By Joshua Thomas, DO, Orthopedics
There is nothing worse than experiencing success with your fitness program only to have it sabotaged by a troublesome injury. Here are five of the most common injuries and what you can do to prevent them. You may do an online search for the recommended exercises to prevent or help treat each injury. Consult your physician before starting an exercise program.
Low Back Pain
The most common complaint of incoming patients is low back pain. Almost everything you do requires using your back, and back problems rarely result from a single activity or accident. Most injuries occur over a period of years or even decades. By strengthening and stretching the muscles of your back, stomach, and thighs, you can help reduce or prevent problems with back pain. (Exercises to help – Supine Pelvic Tilts, Planks, Ball Crunches, Hip Flexor Stretch, Prayer Stretch, and Lying Knee to Chest Stretch)
Shoulder Pain
Shoulder problems have become increasingly common with a greater number of desk jobs around the world. Our upper middle back muscles that stabilize the shoulder blades have weakened, and many shoulders have begun to rotate internally. This can lead to a lack of mobility in your shoulder (especially in external rotation) and increase the risk of injury when lifting objects above your head or performing any throwing or swinging motions. It also increases the chances of irritating, inflaming, or pinching the tendons of the rotator cuff.
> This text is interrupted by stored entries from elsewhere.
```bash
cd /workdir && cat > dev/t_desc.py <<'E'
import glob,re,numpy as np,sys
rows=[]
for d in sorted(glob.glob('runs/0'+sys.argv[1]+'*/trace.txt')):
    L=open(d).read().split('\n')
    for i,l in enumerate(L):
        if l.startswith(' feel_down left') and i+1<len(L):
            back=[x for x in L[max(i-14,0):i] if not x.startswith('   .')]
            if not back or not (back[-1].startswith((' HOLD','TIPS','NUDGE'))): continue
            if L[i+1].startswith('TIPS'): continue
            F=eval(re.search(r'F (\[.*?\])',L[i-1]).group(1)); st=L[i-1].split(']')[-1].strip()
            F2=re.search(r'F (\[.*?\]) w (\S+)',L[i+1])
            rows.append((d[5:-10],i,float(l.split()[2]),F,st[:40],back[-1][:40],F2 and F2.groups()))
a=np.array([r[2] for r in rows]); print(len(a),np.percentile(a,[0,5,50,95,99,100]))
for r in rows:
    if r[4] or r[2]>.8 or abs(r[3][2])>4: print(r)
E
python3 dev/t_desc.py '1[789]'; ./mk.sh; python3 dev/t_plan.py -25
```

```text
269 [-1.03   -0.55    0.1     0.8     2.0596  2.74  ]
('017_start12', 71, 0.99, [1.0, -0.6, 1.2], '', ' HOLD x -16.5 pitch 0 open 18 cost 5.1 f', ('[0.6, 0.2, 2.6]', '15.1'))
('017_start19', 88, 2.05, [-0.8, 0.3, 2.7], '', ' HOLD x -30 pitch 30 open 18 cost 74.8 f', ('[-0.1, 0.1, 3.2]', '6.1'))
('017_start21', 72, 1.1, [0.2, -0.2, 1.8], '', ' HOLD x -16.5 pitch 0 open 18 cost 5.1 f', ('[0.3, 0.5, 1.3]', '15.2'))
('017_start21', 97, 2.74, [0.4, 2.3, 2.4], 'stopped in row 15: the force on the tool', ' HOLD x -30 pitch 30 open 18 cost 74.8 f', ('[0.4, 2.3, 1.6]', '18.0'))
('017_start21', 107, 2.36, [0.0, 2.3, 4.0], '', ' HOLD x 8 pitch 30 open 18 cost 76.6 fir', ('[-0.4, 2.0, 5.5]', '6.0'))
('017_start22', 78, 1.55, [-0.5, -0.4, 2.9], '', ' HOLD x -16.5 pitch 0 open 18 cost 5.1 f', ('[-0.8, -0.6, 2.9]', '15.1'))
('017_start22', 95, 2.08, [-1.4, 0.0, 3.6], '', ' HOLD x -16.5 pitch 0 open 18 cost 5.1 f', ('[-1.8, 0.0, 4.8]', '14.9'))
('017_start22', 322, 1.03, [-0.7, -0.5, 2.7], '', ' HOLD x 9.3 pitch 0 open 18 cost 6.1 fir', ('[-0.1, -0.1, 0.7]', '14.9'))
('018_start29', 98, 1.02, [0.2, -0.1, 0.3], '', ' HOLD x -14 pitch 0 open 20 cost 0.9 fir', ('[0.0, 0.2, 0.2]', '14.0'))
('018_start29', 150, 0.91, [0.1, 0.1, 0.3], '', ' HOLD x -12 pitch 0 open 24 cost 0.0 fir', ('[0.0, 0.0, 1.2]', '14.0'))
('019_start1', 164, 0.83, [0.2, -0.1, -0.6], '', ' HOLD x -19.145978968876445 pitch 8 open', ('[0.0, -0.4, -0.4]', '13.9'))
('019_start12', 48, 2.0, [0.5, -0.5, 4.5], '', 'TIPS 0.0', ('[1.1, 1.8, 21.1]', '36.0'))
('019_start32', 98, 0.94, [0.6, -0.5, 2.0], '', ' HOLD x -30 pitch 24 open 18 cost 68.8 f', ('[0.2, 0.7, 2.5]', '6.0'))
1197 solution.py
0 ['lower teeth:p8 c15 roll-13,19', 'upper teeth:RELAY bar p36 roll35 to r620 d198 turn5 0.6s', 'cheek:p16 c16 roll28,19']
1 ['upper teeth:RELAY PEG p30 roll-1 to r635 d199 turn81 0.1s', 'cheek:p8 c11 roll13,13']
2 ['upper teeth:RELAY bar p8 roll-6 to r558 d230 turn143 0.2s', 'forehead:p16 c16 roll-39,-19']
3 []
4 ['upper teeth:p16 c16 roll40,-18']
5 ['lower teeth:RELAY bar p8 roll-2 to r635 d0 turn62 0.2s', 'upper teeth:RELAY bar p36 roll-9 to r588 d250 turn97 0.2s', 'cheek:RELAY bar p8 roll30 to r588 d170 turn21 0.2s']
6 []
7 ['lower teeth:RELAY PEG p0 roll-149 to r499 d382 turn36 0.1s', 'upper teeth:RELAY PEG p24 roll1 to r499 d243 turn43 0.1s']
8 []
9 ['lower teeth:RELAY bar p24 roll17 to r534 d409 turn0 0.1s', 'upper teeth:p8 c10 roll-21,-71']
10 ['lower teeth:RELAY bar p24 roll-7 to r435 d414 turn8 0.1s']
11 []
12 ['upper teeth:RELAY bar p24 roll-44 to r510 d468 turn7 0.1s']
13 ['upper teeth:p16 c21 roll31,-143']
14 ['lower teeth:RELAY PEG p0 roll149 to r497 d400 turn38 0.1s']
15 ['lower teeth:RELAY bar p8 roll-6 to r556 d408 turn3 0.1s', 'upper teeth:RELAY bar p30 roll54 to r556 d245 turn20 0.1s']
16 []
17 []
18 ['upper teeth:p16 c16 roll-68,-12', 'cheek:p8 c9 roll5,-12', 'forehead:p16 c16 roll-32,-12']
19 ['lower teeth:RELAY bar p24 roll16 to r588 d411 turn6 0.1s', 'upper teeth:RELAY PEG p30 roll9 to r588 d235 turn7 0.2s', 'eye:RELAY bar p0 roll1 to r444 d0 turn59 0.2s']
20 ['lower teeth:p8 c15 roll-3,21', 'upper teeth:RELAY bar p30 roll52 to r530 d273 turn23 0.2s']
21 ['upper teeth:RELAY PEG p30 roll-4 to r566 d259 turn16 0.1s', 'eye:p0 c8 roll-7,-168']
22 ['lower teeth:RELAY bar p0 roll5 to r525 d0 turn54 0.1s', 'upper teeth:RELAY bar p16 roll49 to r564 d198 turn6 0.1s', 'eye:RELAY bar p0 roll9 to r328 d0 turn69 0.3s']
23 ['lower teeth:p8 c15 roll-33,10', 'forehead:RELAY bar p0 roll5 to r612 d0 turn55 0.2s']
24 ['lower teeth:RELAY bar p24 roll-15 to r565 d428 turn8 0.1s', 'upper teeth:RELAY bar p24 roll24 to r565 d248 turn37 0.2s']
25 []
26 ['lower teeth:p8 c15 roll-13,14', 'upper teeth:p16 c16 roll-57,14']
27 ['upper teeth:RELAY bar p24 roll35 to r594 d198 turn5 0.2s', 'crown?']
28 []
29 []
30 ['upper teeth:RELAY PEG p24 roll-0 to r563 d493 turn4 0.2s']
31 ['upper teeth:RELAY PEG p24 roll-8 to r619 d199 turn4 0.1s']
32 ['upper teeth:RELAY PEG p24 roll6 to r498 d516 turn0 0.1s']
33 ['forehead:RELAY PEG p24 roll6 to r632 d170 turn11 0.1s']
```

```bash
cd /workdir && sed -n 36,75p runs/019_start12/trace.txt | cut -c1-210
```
Strengthening the scapular stabilizers and increasing the flexibility of the chest and lats will reduce the chances of a shoulder injury and improve your posture simultaneously! (Exercises to help — TYLW on ball, Bent Over Row, Twisted Prayer Stretch, and Pec Minor Door or Corner Stretch) Download the How To Be Nice To Your Shoulder handout for more tips.
Achilles Tendonitis
Achilles tendonitis is a condition of irritation and inflammation of the large tendon in the back of the ankle. Achilles tendonitis is a common injury that tends to occur in recreational athletes. With the increasing popularity of high-intensity exercises, the incidence of Achilles tendonitis has increased. The two most common causes are ramping up the intensity too high or too quickly or lack of mobility in the ankle from tightness in the calf muscles. Calf muscles consist of the Gastrocnemius, the big muscle at the back of the lower leg, and the Soleus, a smaller muscle lower down in the leg and under the Gastrocnemius. Precautions should be taken by slowly progressing intensity and working on ankle mobility with stretches for the calf area. (Exercises to help—Gastroc Stretch, Soleus Stretch and Rest, Ice, Compression and Elevation)
Plantar Fasciitis
Plantar fasciitis is inflammation of the thick tissue on the bottom of the foot. This tissue connects the heel bone to the toes and creates the arch of the foot. The summer is always a busy season for plantar fasciitis because many people walk around in bare feet or ill-fitting flip-flops or sandals, resulting in micro-tears or scar tissue. Stretching and massaging the plantar fascia and stretching the calves helps tremendously. (Exercises to help—Plantar Fascia Stair Stretch, Calf Stretch, Soleus Stretch, and Golf/tennis ball Plantar Fascia massage)
Tennis Elbow
You don’t have to play tennis to get tennis elbow or Lateral Epicondylitis. Tennis elbow is inflammation, soreness, or pain on the upper arm’s outside (lateral) side near the elbow. There may be a partial tear of the tendon fibers, which connect muscle to bone. Tendonitis is an overuse injury, so repetitive motions can lead to tendonitis anywhere in the body, especially in the elbow. Frequent exercisers, tennis players, and golfers often complain of Tennis Elbow. However, any activity involving repetitive wrist twisting (like using a screwdriver) can lead to this condition. Therefore, painters, plumbers, construction workers, cooks, and butchers are all more likely to develop tennis elbow. This condition may also be due to constant computer keyboard and mouse use. Strengthening the muscles in the forearm and massaging the area of discomfort are the best ways to prevent and treat Lateral Epicondylitis. (Exercises to help—wrist curls and extensions, pronating and supinating the hand with a stable elbow, radial and ulnar deviation, and massaging the area of discomfort). Elbow and Wrist Range of Motion Exercises are provided in this downloadable handout.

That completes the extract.